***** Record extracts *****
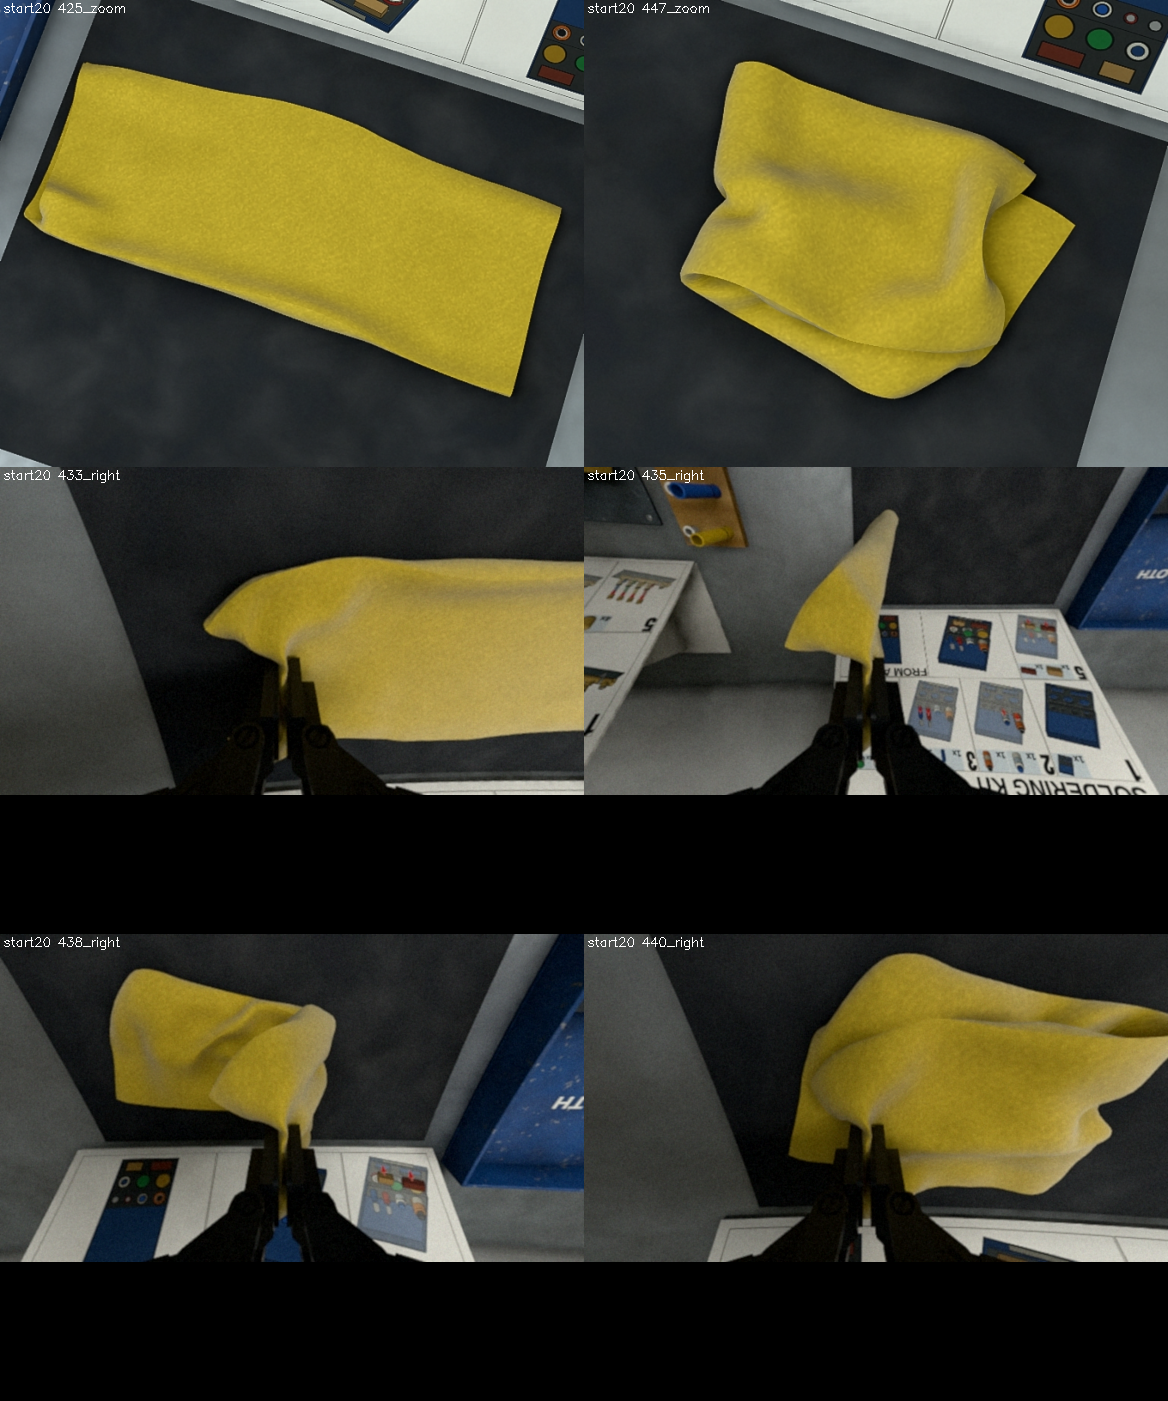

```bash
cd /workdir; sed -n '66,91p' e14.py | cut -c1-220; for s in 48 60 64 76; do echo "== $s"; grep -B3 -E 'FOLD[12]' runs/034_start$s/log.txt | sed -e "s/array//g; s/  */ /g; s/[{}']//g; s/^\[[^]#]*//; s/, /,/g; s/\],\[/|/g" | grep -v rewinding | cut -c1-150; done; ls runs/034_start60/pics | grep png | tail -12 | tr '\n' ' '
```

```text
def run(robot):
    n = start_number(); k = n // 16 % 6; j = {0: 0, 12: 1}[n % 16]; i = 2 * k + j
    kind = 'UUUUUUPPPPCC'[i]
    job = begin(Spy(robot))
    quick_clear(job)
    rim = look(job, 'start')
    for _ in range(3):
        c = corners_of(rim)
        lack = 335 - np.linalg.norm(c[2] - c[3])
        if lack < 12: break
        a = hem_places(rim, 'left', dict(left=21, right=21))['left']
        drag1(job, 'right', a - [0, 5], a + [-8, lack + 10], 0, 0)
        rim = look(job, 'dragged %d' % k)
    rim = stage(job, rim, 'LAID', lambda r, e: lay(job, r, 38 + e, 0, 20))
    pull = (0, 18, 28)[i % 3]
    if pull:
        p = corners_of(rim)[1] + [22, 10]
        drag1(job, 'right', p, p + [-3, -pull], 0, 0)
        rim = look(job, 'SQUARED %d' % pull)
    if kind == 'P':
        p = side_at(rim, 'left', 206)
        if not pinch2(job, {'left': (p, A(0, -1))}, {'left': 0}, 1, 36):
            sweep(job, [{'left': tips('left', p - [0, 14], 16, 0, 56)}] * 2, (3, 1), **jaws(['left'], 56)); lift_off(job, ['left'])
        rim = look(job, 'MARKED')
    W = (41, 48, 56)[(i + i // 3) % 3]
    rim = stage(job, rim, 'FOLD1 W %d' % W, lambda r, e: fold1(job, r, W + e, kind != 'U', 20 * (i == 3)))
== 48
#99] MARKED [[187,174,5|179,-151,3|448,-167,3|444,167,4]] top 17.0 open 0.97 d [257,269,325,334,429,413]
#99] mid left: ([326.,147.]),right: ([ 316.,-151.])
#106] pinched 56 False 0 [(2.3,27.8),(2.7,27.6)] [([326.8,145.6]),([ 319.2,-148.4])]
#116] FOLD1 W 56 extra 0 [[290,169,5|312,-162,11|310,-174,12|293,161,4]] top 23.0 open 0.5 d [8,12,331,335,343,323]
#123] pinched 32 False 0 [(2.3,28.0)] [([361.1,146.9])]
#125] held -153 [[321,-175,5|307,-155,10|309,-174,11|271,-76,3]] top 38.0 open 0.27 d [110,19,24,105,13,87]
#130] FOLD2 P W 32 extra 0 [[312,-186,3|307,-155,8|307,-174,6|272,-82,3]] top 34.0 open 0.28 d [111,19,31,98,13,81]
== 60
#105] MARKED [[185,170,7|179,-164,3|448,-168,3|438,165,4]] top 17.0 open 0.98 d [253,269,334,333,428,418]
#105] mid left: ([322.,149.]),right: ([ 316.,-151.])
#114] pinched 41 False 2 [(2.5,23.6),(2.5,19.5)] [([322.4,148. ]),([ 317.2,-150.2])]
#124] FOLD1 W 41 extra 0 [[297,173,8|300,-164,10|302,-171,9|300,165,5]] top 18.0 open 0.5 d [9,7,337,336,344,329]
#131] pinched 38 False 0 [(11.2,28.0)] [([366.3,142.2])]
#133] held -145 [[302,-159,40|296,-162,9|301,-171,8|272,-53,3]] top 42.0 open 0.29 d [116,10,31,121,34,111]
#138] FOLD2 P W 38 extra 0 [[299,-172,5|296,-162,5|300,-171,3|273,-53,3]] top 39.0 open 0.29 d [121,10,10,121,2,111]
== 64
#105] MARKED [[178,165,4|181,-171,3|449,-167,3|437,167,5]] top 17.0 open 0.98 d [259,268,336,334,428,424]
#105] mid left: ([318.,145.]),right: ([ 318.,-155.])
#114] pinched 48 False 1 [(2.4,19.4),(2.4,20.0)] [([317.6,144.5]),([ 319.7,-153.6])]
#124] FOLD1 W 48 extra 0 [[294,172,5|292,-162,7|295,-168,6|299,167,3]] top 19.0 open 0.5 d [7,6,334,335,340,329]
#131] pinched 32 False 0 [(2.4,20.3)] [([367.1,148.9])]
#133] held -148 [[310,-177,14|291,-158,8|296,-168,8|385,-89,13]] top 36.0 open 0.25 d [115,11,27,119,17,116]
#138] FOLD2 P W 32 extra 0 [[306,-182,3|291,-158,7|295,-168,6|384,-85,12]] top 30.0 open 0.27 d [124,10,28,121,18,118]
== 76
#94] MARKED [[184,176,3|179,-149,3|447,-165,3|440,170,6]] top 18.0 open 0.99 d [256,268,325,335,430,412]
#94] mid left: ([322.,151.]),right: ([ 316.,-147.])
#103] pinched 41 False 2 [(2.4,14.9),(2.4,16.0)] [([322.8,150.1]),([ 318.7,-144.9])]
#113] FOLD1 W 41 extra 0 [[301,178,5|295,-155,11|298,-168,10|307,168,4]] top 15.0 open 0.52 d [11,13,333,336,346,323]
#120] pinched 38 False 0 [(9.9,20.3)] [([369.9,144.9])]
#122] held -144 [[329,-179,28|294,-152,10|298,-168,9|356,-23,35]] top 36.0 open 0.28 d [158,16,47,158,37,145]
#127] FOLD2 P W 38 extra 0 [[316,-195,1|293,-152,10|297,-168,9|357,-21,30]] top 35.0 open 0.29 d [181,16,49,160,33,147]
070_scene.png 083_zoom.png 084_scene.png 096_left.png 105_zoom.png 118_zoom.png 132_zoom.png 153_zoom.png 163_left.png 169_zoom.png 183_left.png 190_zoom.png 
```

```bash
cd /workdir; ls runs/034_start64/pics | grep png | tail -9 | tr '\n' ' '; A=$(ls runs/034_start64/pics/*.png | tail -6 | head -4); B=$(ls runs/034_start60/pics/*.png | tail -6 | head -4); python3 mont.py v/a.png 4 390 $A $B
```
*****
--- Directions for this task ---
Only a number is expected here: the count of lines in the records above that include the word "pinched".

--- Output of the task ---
8